One potential wildcard is a project Tarantino’s been talking about since 2012, Killer Crow. We’ll let Quentin explain that one.

“My original idea for Inglourious Basterds way back when was that this [would be] a huge story that included the [smaller] story that you saw in the film, but also followed a bunch of black troops, and they had been f****ed over by the American military.

“They basically — the way Lt. Aldo Raines (Brad Pitt) and the Basterds are having an ‘Apache resistance’ — [the] black troops go on an Apache warpath and kill a bunch of white soldiers and white officers on a military base and are just making a warpath to Switzerland.”

“So that was always going to be part of it. And I was going to do it as a miniseries, and that was going to be one of the big storylines. When I decided to try to turn it into a movie, that was a section I had to take out to help tame my material.

“I have most of that written. It’s ready to go; I just have to write the second half of it…That would be the third of the trilogy. It would be [connected to] Inglourious Basterds, too, because Inglourious Basterds are in it, but it is about the soldiers. It would be called Killer Crow or something like that.”
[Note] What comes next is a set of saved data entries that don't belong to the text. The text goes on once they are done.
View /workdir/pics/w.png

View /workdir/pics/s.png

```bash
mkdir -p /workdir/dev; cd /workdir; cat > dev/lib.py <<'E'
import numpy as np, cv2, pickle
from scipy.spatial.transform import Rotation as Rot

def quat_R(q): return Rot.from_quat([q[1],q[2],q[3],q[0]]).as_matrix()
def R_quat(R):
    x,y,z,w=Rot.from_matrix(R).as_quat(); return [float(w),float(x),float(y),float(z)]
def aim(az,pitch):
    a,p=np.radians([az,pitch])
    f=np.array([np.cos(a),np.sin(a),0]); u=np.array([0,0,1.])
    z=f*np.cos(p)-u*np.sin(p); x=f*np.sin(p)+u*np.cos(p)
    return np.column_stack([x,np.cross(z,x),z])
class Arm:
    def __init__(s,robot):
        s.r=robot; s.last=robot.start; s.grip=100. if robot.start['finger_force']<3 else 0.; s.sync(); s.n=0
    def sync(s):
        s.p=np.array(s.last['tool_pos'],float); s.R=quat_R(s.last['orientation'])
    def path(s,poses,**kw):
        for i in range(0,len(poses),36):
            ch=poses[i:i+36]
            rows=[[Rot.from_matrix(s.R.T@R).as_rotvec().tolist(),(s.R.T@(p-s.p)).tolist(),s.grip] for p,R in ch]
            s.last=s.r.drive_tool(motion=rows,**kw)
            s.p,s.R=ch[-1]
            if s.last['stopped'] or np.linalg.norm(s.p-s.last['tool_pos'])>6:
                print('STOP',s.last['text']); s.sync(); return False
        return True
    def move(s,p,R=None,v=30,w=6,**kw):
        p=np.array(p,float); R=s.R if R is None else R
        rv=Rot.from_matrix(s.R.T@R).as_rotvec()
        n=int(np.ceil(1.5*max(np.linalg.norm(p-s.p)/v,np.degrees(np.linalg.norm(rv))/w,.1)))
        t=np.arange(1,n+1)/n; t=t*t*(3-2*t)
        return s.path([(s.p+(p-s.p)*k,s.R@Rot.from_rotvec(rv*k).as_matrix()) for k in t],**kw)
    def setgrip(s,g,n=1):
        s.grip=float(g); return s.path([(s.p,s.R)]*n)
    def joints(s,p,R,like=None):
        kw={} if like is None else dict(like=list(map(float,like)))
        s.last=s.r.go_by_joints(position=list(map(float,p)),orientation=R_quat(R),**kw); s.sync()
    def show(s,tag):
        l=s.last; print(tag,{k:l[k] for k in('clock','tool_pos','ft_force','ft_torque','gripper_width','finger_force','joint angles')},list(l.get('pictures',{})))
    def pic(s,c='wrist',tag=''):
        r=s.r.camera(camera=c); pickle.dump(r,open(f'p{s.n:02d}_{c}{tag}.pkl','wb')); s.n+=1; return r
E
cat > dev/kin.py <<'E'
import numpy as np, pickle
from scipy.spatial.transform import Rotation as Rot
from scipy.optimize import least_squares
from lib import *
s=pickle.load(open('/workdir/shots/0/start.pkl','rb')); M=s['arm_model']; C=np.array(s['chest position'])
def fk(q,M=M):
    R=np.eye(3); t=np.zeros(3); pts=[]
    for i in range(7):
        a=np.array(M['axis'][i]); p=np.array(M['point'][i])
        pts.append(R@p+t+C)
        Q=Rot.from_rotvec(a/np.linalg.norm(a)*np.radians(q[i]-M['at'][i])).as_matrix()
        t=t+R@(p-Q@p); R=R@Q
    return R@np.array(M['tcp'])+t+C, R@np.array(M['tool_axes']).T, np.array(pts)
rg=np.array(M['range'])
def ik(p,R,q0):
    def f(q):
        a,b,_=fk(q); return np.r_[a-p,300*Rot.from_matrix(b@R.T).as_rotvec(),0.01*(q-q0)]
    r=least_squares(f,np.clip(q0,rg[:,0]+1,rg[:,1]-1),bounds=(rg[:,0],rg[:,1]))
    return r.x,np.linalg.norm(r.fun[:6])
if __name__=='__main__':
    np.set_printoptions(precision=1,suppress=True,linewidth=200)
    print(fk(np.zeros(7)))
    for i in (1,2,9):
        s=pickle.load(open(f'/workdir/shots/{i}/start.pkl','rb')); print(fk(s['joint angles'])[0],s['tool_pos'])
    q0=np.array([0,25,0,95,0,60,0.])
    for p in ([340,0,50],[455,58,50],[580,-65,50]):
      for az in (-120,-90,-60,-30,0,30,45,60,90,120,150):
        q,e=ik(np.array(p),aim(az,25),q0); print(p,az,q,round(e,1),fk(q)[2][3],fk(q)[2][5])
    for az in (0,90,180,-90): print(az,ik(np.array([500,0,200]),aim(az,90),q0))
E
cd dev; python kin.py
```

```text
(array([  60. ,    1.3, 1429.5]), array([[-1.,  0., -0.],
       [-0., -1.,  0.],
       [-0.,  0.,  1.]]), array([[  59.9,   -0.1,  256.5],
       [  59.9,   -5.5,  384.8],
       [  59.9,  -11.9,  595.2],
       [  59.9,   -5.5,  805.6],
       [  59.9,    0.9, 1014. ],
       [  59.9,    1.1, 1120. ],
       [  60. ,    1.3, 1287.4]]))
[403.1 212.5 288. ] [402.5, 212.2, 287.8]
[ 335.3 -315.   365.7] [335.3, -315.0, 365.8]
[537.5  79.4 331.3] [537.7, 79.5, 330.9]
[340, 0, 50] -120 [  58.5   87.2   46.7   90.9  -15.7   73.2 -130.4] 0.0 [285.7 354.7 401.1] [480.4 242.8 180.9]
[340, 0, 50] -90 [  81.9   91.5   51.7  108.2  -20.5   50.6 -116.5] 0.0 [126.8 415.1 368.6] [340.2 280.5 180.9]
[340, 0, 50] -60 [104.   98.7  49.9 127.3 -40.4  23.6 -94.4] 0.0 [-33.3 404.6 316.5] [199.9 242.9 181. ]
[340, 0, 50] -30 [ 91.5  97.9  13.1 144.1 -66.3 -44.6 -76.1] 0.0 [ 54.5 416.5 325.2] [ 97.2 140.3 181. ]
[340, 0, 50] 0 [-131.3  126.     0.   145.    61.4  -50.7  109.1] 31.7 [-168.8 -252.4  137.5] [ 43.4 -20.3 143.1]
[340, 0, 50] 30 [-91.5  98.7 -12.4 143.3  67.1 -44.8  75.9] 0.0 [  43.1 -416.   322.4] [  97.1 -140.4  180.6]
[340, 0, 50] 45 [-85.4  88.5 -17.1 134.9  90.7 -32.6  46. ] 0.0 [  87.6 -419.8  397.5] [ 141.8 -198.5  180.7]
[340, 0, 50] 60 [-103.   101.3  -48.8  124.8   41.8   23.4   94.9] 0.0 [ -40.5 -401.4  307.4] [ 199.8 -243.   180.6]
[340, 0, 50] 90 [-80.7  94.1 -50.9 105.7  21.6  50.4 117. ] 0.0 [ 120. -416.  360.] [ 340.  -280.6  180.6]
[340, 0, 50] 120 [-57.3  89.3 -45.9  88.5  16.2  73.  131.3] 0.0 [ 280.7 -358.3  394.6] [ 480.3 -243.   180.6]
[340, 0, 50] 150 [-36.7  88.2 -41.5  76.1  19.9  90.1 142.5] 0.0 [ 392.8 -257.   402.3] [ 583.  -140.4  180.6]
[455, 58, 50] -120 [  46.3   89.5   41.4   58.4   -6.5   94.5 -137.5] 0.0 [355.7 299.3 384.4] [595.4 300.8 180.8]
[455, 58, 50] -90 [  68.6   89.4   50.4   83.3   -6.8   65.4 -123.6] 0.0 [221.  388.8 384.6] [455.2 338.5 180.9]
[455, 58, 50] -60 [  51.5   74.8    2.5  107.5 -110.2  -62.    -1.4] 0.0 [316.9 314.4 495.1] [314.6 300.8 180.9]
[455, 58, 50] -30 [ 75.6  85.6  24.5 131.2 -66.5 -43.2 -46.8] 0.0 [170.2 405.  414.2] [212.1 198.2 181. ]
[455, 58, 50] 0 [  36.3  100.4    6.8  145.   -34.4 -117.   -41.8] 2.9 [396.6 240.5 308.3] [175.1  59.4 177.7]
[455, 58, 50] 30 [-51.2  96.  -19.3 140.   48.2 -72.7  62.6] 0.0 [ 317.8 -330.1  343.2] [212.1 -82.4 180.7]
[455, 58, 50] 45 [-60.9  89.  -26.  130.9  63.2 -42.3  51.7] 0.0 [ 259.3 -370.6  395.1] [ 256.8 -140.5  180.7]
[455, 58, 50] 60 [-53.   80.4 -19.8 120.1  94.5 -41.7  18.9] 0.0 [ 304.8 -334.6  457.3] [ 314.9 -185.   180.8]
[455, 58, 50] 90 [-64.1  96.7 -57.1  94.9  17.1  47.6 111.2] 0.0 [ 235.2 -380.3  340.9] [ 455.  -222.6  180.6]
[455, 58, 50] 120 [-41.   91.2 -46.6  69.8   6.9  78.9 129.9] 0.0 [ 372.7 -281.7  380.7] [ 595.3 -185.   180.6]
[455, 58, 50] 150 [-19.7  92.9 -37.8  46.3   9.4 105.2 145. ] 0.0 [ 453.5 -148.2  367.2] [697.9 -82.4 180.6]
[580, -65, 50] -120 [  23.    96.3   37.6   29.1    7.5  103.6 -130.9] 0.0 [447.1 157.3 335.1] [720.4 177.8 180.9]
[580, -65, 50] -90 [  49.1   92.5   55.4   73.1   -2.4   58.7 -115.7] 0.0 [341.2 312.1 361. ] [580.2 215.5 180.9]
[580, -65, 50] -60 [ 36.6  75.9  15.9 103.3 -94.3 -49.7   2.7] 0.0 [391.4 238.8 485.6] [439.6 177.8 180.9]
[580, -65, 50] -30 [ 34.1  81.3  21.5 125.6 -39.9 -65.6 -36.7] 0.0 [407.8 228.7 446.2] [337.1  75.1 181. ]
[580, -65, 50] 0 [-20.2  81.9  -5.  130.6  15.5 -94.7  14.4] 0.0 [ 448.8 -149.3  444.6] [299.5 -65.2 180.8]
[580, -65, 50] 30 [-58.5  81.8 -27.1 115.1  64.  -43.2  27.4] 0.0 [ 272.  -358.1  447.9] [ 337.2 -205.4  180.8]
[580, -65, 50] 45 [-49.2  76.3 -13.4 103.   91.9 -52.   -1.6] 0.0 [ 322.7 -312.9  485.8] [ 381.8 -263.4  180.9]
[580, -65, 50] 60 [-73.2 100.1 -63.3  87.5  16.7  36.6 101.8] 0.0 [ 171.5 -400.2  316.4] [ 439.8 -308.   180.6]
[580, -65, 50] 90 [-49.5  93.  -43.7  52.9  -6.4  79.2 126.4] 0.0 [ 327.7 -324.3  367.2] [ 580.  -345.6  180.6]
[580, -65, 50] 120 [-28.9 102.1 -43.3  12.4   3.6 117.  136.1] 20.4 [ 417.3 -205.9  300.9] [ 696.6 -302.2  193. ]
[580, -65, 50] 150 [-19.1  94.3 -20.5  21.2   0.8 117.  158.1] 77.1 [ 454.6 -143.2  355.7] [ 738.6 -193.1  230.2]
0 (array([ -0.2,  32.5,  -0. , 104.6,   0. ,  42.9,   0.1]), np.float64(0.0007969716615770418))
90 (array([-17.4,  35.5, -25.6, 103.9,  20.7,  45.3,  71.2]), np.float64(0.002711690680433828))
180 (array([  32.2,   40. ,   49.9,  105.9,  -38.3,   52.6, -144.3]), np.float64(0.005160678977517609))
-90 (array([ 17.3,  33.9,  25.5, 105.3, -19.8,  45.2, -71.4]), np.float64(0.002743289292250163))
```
With The Hateful Eight being split into a four-part mini-series by Netflix (with Tarantino’s blessing), this one seems likely to turn up a series rather than a movie, but it would still work perfectly as Tarantino’s 10th film.

Django V Zorro

ROME , ITALY - JANUARY 04 : US actor Jamie Foxx and Director Quentin Tarantino pose during the photocall of the film 'Django Unchained' in Rome on January 4, 2013. Photo by Guido Marzilla/Gamma. (Photo by Guido MARZILLA/Gamma-Rapho via Getty Images)
Jamie Foxx and Director Quentin Tarantino pose during the photocall of the film 'Django Unchained' in Rome. (Photo by Guido MARZILLA/Gamma-Rapho via Getty Images)

Django Unchained is arguably Tarantino’s best film (shut up, it’s true), and the idea of a big screen adaptation of the comic-book spin-off that pits Django against swashbuckling cinematic icon Zorro is a jaw-dropping prospect.

Tarantino’s provided an outline and, as with Star Trek he’s hired someone else to write the script (Jerrod Carmichael of The Carmichael Show), so there’s a possibility he’ll decide to direct it himself. Of everything on this list, this is probably the most unlikely. But we’d really love to see it.

Untitled western

Leonardo DiCaprio in Once Upon A Time In Hollywood (credit Sony)
Leonardo DiCaprio in Once Upon A Time In Hollywood (credit)

Of course, if Django vs Zorro doesn’t happen, there will be unfinished business on Tarantino’s cinematic CV. He’s talked about wanting to do a western trilogy and, while Once Upon a Time In Hollywood contains western elements (with Leonardo DiCaprio’s Rick Dalton the star of a western television series), it probably doesn’t count.

For all the talk of Star Trek and Kill Bill, we can’t help but think Tarantino’s final film could surprise everyone. And that would probably be the most fitting way to end his film career of all the possible options.

Once Upon A Time In Hollywood is in UK cinemas on 15 August.